Linux AES Driver for Zynq Ultrascale+ MPSoC
Table of Contents
NOTE :
This Linux AES driver is written using symmetric key framework. However as ZynqMP supports AES-GCM mode, the driver is migrated to more appropriate AEAD framework in release 2019.2. The old symmetric key framework based AES driver will be deprecated in release 2021.2
Introduction
The Zynq UltraScale+ MPSoC includes an AES-GCM engine for symmetric key encryption and decryption. This block performs the modulus math based on Rivest-Shamir-Adelman (RSA)-4096 algorithm.

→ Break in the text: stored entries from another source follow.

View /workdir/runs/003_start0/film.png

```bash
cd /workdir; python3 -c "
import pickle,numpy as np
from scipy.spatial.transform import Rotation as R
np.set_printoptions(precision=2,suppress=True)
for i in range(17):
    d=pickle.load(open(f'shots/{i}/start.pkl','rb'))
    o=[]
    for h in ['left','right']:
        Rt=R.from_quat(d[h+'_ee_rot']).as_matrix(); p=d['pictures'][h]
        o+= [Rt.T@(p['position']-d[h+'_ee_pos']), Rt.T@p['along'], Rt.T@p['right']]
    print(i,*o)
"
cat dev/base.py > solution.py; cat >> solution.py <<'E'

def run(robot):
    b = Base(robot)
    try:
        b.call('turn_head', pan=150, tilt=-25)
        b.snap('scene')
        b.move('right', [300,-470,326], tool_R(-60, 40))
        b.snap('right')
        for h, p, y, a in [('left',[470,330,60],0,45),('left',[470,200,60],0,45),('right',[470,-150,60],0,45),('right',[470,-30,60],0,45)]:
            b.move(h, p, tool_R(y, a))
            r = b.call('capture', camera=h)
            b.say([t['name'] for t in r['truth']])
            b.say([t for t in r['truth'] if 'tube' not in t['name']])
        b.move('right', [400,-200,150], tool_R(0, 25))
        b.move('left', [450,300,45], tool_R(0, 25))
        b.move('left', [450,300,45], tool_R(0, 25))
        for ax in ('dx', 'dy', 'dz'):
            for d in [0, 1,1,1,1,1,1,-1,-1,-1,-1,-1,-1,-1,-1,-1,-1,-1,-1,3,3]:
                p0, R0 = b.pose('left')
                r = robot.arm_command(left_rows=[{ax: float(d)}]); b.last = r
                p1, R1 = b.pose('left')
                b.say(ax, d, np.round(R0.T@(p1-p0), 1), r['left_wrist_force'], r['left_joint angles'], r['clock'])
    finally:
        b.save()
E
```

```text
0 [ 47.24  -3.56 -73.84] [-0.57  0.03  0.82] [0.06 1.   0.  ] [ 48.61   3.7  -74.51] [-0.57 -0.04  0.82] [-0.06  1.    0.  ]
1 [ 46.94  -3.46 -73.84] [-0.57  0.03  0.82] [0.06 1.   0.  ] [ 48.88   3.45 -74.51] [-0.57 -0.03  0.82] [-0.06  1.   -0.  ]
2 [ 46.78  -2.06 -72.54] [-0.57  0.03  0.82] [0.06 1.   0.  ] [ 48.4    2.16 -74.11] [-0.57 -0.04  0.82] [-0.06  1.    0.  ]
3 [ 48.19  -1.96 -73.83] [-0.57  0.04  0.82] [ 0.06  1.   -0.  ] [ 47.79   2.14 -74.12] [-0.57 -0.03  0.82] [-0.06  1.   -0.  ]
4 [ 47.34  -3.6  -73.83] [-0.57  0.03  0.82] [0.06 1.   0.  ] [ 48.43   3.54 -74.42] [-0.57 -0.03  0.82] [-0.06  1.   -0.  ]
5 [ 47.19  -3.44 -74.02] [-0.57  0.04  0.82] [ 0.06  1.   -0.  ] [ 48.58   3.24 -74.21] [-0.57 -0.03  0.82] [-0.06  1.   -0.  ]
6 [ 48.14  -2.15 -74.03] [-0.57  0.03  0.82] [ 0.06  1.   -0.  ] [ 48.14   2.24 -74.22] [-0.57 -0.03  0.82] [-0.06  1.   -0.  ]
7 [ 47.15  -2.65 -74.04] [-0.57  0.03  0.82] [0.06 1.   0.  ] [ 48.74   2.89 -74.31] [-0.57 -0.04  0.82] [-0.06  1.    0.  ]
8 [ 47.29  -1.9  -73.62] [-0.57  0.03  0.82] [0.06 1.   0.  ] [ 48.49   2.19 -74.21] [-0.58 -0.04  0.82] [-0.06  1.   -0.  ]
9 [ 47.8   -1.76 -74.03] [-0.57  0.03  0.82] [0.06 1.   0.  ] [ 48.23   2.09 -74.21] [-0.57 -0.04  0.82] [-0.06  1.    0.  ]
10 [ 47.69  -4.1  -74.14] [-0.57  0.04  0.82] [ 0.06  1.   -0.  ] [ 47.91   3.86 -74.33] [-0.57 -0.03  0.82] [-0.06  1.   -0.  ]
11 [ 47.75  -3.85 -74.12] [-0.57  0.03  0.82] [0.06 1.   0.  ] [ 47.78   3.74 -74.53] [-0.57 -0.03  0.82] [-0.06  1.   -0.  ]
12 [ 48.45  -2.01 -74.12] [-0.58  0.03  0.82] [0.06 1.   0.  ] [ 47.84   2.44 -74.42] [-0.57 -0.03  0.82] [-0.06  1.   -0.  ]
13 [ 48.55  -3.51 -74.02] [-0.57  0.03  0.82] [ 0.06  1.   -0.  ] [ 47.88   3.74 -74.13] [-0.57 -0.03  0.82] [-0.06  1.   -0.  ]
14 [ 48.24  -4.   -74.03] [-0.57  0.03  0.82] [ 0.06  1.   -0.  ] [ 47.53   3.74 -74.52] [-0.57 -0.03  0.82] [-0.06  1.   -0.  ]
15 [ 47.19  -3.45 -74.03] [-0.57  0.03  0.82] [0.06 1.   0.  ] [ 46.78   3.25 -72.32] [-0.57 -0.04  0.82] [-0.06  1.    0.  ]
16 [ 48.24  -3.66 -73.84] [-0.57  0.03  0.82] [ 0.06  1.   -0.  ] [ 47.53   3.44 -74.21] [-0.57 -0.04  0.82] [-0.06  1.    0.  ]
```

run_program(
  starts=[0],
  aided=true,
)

It is an symmetric algorithm.
This block uses AES-GCM algorithm to encrypt or decrypt the provided data. It requires a key of size 256 bits and initialization vector(IV) of size 96 bits.
HW IP Features
- Supports Symmetric key algorithm.
Features supported in driver
- Supports Symmetric key algorithm.
Kernel Configuration
Cryptographic API -→
< > User-space interface for hash algorithms <*> User-space interface for symmetric key cipher algorithms < > User-space interface for random number generator algorithms < > User-space interface for AEAD algorithms
--- Hardware crypto device [ ] Support for AMD Secure Processor (NEW) < > Support for Cavium CNN55XX driver (NEW) < > Cavium ZIP driver (NEW) < > Support for Xilinx ZynqMP SHA3 hw accelerator (NEW) < > Support for Xilinx ZynqMP RSA hw accelerator (NEW) <*> Support for Xilinx ZynqMP AES hw accelerator <M> VirtIO crypto driver (NEW)
Devicetree
xlnx_aes: zynqmp_aes {
compatible = "xlnx,zynqmp-aes";
};
TC Execution: Cross compile the below example and Need to create the executable file to test the AES functionality.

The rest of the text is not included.